À long terme, cette vision des choses peut entraîner du ressentiment et un épuisement professionnel.
Même les partenaires bien intentionnés ne peuvent s’empêcher de se poser mentalement la question suivante : « Est-ce que cette personne enrichit ma vie ou l’appauvrit ? »
S’ils se concentrent sur les différences dans ce genre de situations, où une communication supplémentaire est nécessaire, ils finiront par en arriver à la conclusion qu’ils doivent se “ sacrifier ” pour l’autre.
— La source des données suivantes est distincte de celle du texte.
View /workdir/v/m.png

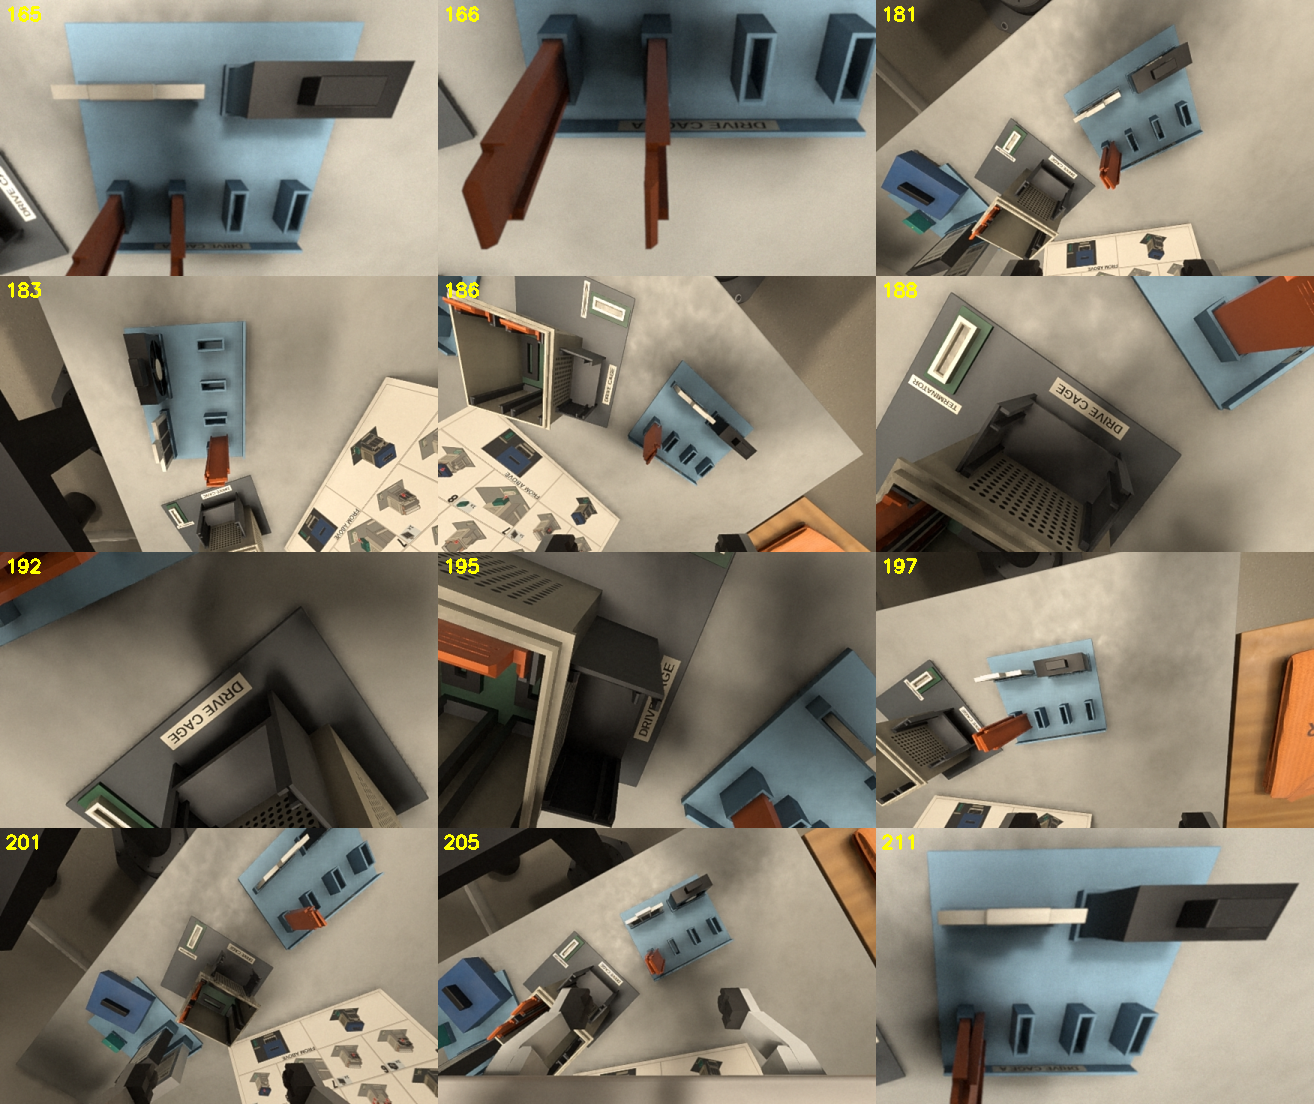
Ce qui est vraiment malsain : donner de soi-même tout en ayant constamment l’impression de donner plus que l’on ne reçoit.
Un article brillant et approfondi de Bridgette Hamstead – “ Le guide de l'AuDHD sur les relations amoureuses et le mariage ” m'a apporté un point de vue très intéressant à ce sujet :
Les personnes neurodiverses apportent leurs propres atouts à la relation ! En fait, on pourrait considérer ces défis comme le “ prix à payer ” pour profiter de ces atouts uniques.
En recadrant ainsi la relation, on rétablit un équilibre, ce qui est vraiment indispensable pour entretenir une relation durable avec un adulte épanoui.
Il s'agit d'une transition d'un certain type de valeurs et d'avantages vers un autre type de valeurs et d'avantages.
Dans notre exemple, la personne qui rentre du travail devrait se voir clairement, ainsi que son partenaire :
- Est-ce que le partenaire apporte une contribution qui ne saute pas immédiatement aux yeux dans cette situation ? Par exemple, en apportant un grand soutien émotionnel ?
- Le partenaire fait-il preuve d'empathie (peut-être une fois que la situation lui a été expliquée) ? Est-il prêt à faire des efforts de son côté ?
En d'autres termes : sont-ils capables de me voir ? Mais aussi, suis-je capable de les voir ? Échangeons-nous véritablement de l'énergie et répondons-nous aux besoins les uns des autres ?
Note en marge
Je vous recommande vivement de lire “ Le guide de l'AuDHD sur les relations amoureuses et le mariage ” Pour toutes les personnes en couple avec une personne atteinte d’AuDHD (autisme et TDAH) ; cet article abordera de manière plus approfondie la manière de gérer ce type de relations que je ne peux le faire dans ce court billet de blog.